Today, I had posted this question about the "Payoff of a dice game" and in the answers, most had explained by associating the problem with the concept of the expected value of a probability distribution. So, I caught up on that but I find that I'm still confused.
With regard to the probability distribution curve, I fully understand the reason why the sum of product of the random variable and the probability gives the expected value for a given experiment. However, I wish to obtain a deeper and more intuitive understanding of this concept. I watched Sal Khan's videos and he explained it by using the following example:
"Imagine that you are playing basketball. The probability that you will make a basket is 40%. If you throw $n$ baskets, the expected value is given by $np$, where $p$ is the probability of success, defined here as the event of making a basket. Think of it this way; for every basket that you throw, the ball is falling 40% into the hoop."
Although this is a clever way to think about this, I was wondering if anybody else had any more insights. How do you make sense of this concept in your head? Please share for it would help me tremendously.
Edit: I realize that I have not been very clear while stating the question and want to clarify that I understand the logic behind the other question that I had posted. The reason that I posted this question separately is because I wanted to know how other people made sense of these concepts of averages and expectation values inside their head. What is the most useful way to think about these concepts?
Thanks ever so much :) Regards.
Assume a random variable $X$ that denotes the number of heads when you toss two coins together. $X$ has three possible values; $0, 1, 2.$ The probability of getting a $0$ (that is, no heads) is the probability of getting tails on one coin and getting a tails on the second coin. This is $0.25$.

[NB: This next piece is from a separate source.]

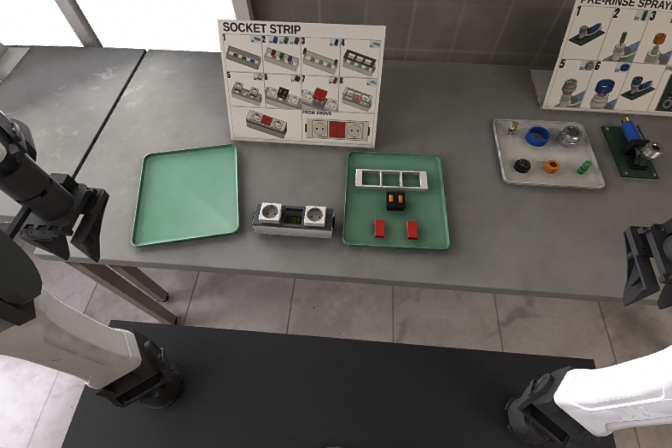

The probability of getting $X$ as $1$ is the probability of getting a heads on the first coin, and the probability of getting a tails on the second coin, OR, vice versa (tails on first coin, heads on the second coin). This is $0.25+0.25=0.5$.
Similarly, the probability of $X$ assuming the value $2$ is when you get $2$ heads (that is, $0.25$).
Now you ask yourself, "what result should I expect when I toss two coins, one after the other? Am I most likely to get two tails, two heads, or one head and one tail?"
To answer this, you multiply each value of $X$ with its corresponding probability. Why do we do this? Well, let's look at the definition of probability. Probability can be defined as the frequency of an event happening, divided by the sum of the frequencies of all events happening. That is $$\frac{frequency\ of\ event\ A}{sum\ of\ frequencies\ of\ events\ A,\ B,\ C...}$$
The sum of all frequencies happens to be the entire sample space. Now let's look at the definition of the "mean". If we are given a frequency table with values A, B and C and their corresponding frequencies (freqA, freqB, freqC), the mean is $$\frac{(A)(freqA)+(B)(freqB)+(C)(freqC)}{freqA +freqB +freqC}$$ or $$\frac{(A)(freqA)}{freqA +freqB +freqC}+\frac{(B)(freqB)}{freqA +freqB +freqC}+\frac{(B)(freqB)}{freqA +freqB +freqC}$$ This is nothing but $$(A)(ProbA)+(B)(ProbB)+(C)(ProbC)$$ (where ProbA is the probability of A).
So we see that the mean value (or expectation value) is defined as above.
In the case of my example, the expected value is 1. This means that if I toss 2 coins a very large number of times (in an unbiased way), the most common outcome would be 1 heads and 1 tails, (not necessarily in that order). Calculating the mean or "expectation" value before hand means that I can safely predict that for a large set of two-coin-tossing, I will get 1 heads and 1 tails on average.